| Why prison art?
The value of the Koestler Trust’s work is underlined by testimonies from many quarters. Here are just some:
Roger Graef, film-maker and author, writes:
'The case for art in prisons is not theoretical: it is practical and pragmatic. The arts are not an alternative or an optional extra to education: they offer a far more effective way of reaching the same goals. In place of passive formal classes, the arts provide the first form of learning. Direct experience, lived by the participants who are on the journey to knowledge in ways much more likely to be retained when they leave than the more conventional teacher-pupil relationship. Through art, such learning passes not only through the brain but through the heart.
New efforts to address offending behaviour more directly may prove successful, and educational programme hopefully will lead to better prospects for employment. But the emotional interior landscape of each prisoner – their confidence and sense of themselves as individuals – is not addressed by such work. Art speaks to all of these. It is an absolute essential for people to live peacefully in the world that they be able to express themselves without violence.’
Maggi Hambling, artist, writes:
‘Any artist anywhere, in the South of France or in Wormwood Scrubs, is trying to respond to the motif in front of him or the dream inside him, as honestly and sensitively as he can. And then we can enjoy, loathe or be indifferent to the product… I have always felt very lucky indeeed that I can try to deal with love, hate, fury, despair or passion with a bit of charcoal or a brush-load of paint in my hand. You can paint a murder rather than live with the problem of committing one.
And artists in their work don’t borrow, they steal. And a painting often suffers a lot of abuse on the way to resolution. So artists and criminals have a lot in common. Henry Moore described his work as therapeutic and so do I. Art is free to go wherever the spirit takes us. And that is what we artists, inside or out, appreciate.’
An Award-winning entrant writes:
'I have been very lucky over the years at the Koestler Awards. Apart from selling almost all of my work I have also received the full range of awards…
You know it has been great winning awards and selling my work but the event gave me more than that, it provided me with something positive to talk about with my family and another stepping stone to help me through my sentence.
Who knows what will happen with my art when I get out?’
Judges of the 2005 Prose Awards write:
‘In the hundredth anniversary of Arthur Koestler’s birth it is interesting to speculate on what he would have made of the submissions for this year’s awards. As a novelist, a powerful political thinker and a man condemned to death during the Spanish Civil War (with experience of both Spanish and British gaols) he would surely have applauded the passion displayed in fiction and political ideas and the accounts of prison experience – especially those which go beyond their subject-matter to explore inner meanings... This year entries have ranged from learned Biblical exegesis to fairy stories, from crossing a Falklands minefield to experiencing life as an immigrant, from life as a child in the 1940s to the very different lives of kids today … the Award-winners and Specially Commended entries have taught us a lot and given pleasure, humour, concern and food for thought.’

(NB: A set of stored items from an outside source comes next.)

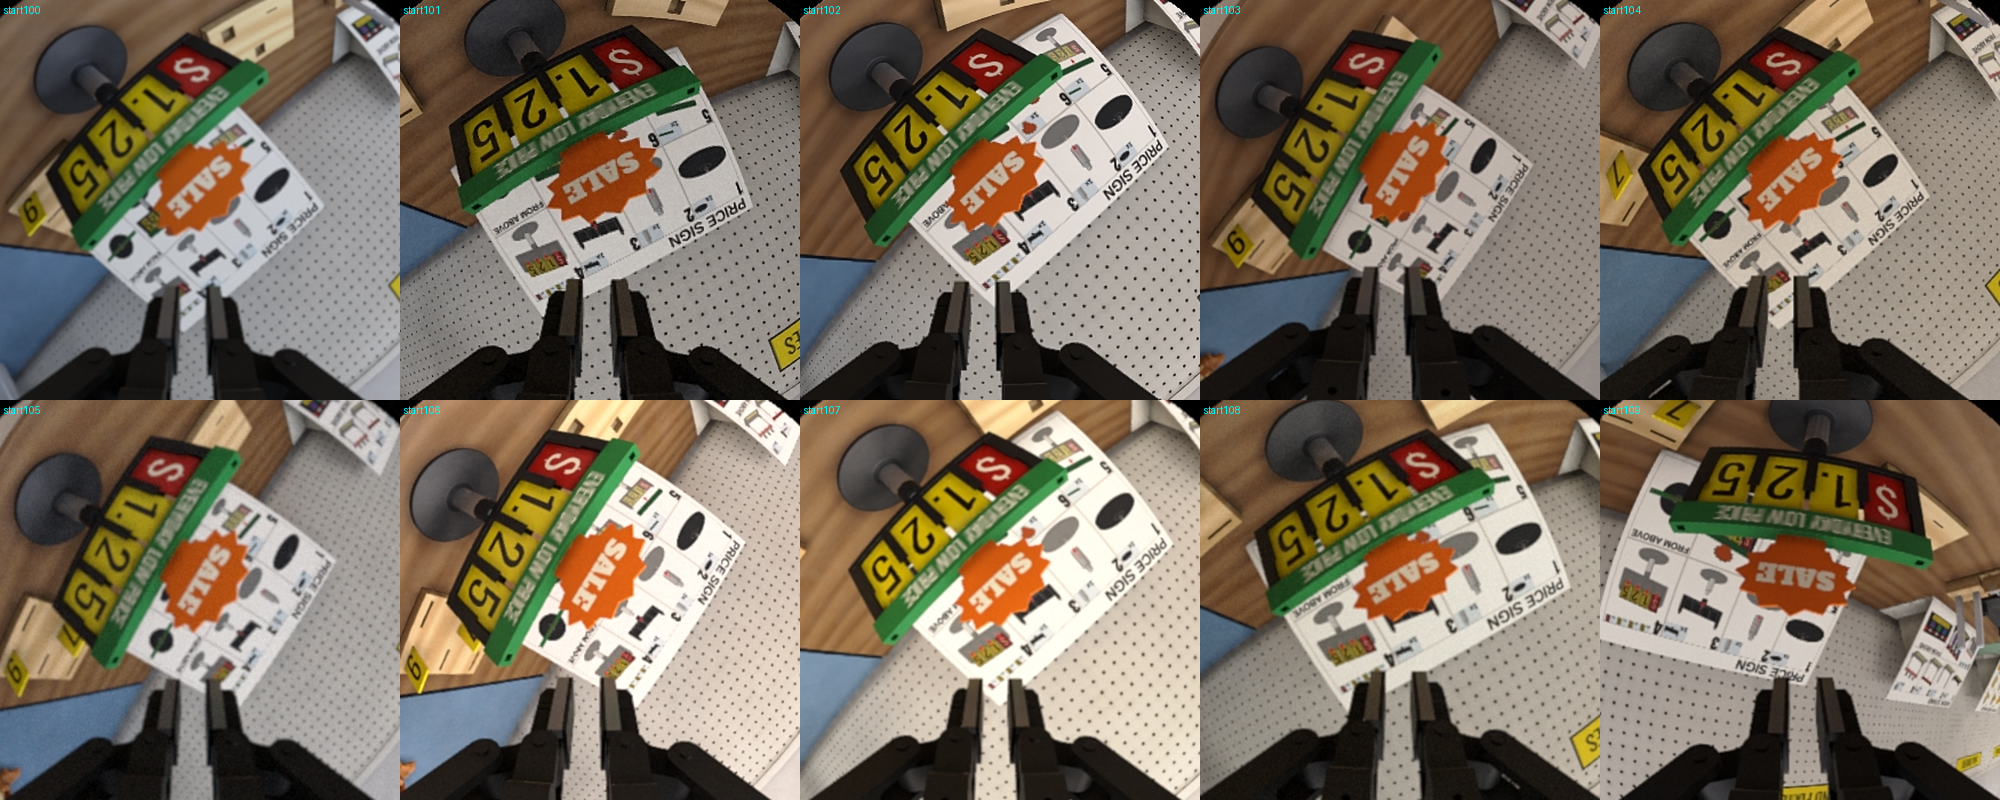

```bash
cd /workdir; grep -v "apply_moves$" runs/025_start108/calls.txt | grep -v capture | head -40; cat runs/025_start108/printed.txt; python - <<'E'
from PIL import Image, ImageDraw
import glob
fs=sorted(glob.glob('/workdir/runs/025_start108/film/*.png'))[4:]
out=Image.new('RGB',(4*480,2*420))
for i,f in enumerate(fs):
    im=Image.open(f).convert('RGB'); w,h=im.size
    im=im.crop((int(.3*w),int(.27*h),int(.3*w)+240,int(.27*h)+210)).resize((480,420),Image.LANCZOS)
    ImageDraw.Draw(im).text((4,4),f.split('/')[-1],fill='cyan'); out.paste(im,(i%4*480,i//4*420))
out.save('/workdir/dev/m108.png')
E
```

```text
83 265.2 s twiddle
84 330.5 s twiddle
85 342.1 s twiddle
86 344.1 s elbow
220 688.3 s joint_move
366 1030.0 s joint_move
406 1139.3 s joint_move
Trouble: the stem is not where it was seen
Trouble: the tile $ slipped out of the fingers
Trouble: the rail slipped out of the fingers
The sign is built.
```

Stephen Shaw, Prisons and Probation Ombudsman writes:
‘Despite the progress made in recent years in prisons in terms of regimes, the quality of accommodation, and the treatment of prisoners, all jails inevitably restrict the human spirit ... Prison life is grey, monotonous, predictable.
The major exception to this rule is to be found in the arts and crafts rooms in prison education, or in the artefacts made by prisoners in their own cells. Art flourishes in prisons to a degree perhaps unknown in any other institution. It inspires thousands of prisoners, most of whom have shown neither inclination nor talent before entering custody. And the greatest driver of art in prisons in recent years has been the Koestler Trust.
I visit a prison on average every ten days, and I know the enthusiasm the Koestler Awards engender. Prisoners, whose only acquaintance with art and creativity has often been unhappy memories from school, discover skills they never knew existed. The impact on their own sense of self-worth (and, I believe, on their behaviour) is incalculable.
What is also so impressive about the Koestler Awards is the range of work it encourages: from painting to poetry, from calligraphy to carpentry. Through its Annual Exhibition, the Koestler Trust plays an important part too in educating the wider public about the talent that resides in prisons and special hospitals.
The Koestler Awards represent an injection of creativity, humanity and empowerment into the closed world of prisons.’